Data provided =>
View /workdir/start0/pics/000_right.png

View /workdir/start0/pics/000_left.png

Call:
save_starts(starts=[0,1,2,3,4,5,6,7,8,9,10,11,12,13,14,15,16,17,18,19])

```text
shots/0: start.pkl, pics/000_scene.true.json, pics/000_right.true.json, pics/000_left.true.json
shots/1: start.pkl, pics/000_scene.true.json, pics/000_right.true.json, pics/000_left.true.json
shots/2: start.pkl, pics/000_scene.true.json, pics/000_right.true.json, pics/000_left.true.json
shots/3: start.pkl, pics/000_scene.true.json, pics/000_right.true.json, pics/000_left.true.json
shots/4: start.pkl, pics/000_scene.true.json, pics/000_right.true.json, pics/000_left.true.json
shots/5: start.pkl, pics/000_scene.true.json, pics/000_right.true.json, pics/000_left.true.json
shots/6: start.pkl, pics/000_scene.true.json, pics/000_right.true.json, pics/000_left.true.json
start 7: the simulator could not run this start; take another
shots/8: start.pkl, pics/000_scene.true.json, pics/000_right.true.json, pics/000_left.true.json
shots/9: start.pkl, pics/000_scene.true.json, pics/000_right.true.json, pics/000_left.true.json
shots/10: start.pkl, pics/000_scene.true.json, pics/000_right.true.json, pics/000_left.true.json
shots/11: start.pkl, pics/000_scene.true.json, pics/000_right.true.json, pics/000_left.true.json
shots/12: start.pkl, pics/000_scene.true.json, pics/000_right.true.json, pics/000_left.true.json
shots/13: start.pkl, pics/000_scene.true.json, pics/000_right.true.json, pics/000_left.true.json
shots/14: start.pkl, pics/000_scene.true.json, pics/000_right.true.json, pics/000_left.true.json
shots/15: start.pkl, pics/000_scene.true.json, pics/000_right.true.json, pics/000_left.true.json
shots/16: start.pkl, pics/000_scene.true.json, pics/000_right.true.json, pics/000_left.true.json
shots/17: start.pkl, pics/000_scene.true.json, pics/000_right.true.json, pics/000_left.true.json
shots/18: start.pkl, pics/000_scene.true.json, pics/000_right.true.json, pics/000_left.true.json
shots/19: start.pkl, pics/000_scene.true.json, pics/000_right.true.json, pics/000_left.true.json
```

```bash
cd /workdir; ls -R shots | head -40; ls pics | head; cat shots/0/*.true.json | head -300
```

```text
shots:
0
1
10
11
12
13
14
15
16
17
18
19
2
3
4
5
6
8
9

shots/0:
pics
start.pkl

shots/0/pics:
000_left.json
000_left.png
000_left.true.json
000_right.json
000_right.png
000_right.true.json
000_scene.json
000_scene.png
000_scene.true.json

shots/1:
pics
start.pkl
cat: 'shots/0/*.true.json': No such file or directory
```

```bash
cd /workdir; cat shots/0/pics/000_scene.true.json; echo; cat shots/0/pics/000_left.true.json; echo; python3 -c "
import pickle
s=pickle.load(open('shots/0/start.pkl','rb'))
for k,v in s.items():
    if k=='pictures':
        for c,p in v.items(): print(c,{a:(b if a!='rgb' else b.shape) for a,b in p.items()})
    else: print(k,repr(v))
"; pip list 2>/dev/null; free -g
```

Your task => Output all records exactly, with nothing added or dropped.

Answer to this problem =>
View /workdir/start0/pics/000_right.png

View /workdir/start0/pics/000_left.png

Call:
save_starts(starts=[0,1,2,3,4,5,6,7,8,9,10,11,12,13,14,15,16,17,18,19])

```text
shots/0: start.pkl, pics/000_scene.true.json, pics/000_right.true.json, pics/000_left.true.json
shots/1: start.pkl, pics/000_scene.true.json, pics/000_right.true.json, pics/000_left.true.json
shots/2: start.pkl, pics/000_scene.true.json, pics/000_right.true.json, pics/000_left.true.json
shots/3: start.pkl, pics/000_scene.true.json, pics/000_right.true.json, pics/000_left.true.json
shots/4: start.pkl, pics/000_scene.true.json, pics/000_right.true.json, pics/000_left.true.json
shots/5: start.pkl, pics/000_scene.true.json, pics/000_right.true.json, pics/000_left.true.json
shots/6: start.pkl, pics/000_scene.true.json, pics/000_right.true.json, pics/000_left.true.json
start 7: the simulator could not run this start; take another
shots/8: start.pkl, pics/000_scene.true.json, pics/000_right.true.json, pics/000_left.true.json
shots/9: start.pkl, pics/000_scene.true.json, pics/000_right.true.json, pics/000_left.true.json
shots/10: start.pkl, pics/000_scene.true.json, pics/000_right.true.json, pics/000_left.true.json
shots/11: start.pkl, pics/000_scene.true.json, pics/000_right.true.json, pics/000_left.true.json
shots/12: start.pkl, pics/000_scene.true.json, pics/000_right.true.json, pics/000_left.true.json
shots/13: start.pkl, pics/000_scene.true.json, pics/000_right.true.json, pics/000_left.true.json
shots/14: start.pkl, pics/000_scene.true.json, pics/000_right.true.json, pics/000_left.true.json
shots/15: start.pkl, pics/000_scene.true.json, pics/000_right.true.json, pics/000_left.true.json
shots/16: start.pkl, pics/000_scene.true.json, pics/000_right.true.json, pics/000_left.true.json
shots/17: start.pkl, pics/000_scene.true.json, pics/000_right.true.json, pics/000_left.true.json
shots/18: start.pkl, pics/000_scene.true.json, pics/000_right.true.json, pics/000_left.true.json
shots/19: start.pkl, pics/000_scene.true.json, pics/000_right.true.json, pics/000_left.true.json
```

```bash
cd /workdir; ls -R shots | head -40; ls pics | head; cat shots/0/*.true.json | head -300
```

```text
shots:
0
1
10
11
12
13
14
15
16
17
18
19
2
3
4
5
6
8
9

shots/0:
pics
start.pkl

shots/0/pics:
000_left.json
000_left.png
000_left.true.json
000_right.json
000_right.png
000_right.true.json
000_scene.json
000_scene.png
000_scene.true.json

shots/1:
pics
start.pkl
cat: 'shots/0/*.true.json': No such file or directory
```

```bash
cd /workdir; cat shots/0/pics/000_scene.true.json; echo; cat shots/0/pics/000_left.true.json; echo; python3 -c "
import pickle
s=pickle.load(open('shots/0/start.pkl','rb'))
for k,v in s.items():
    if k=='pictures':
        for c,p in v.items(): print(c,{a:(b if a!='rgb' else b.shape) for a,b in p.items()})
    else: print(k,repr(v))
"; pip list 2>/dev/null; free -g
```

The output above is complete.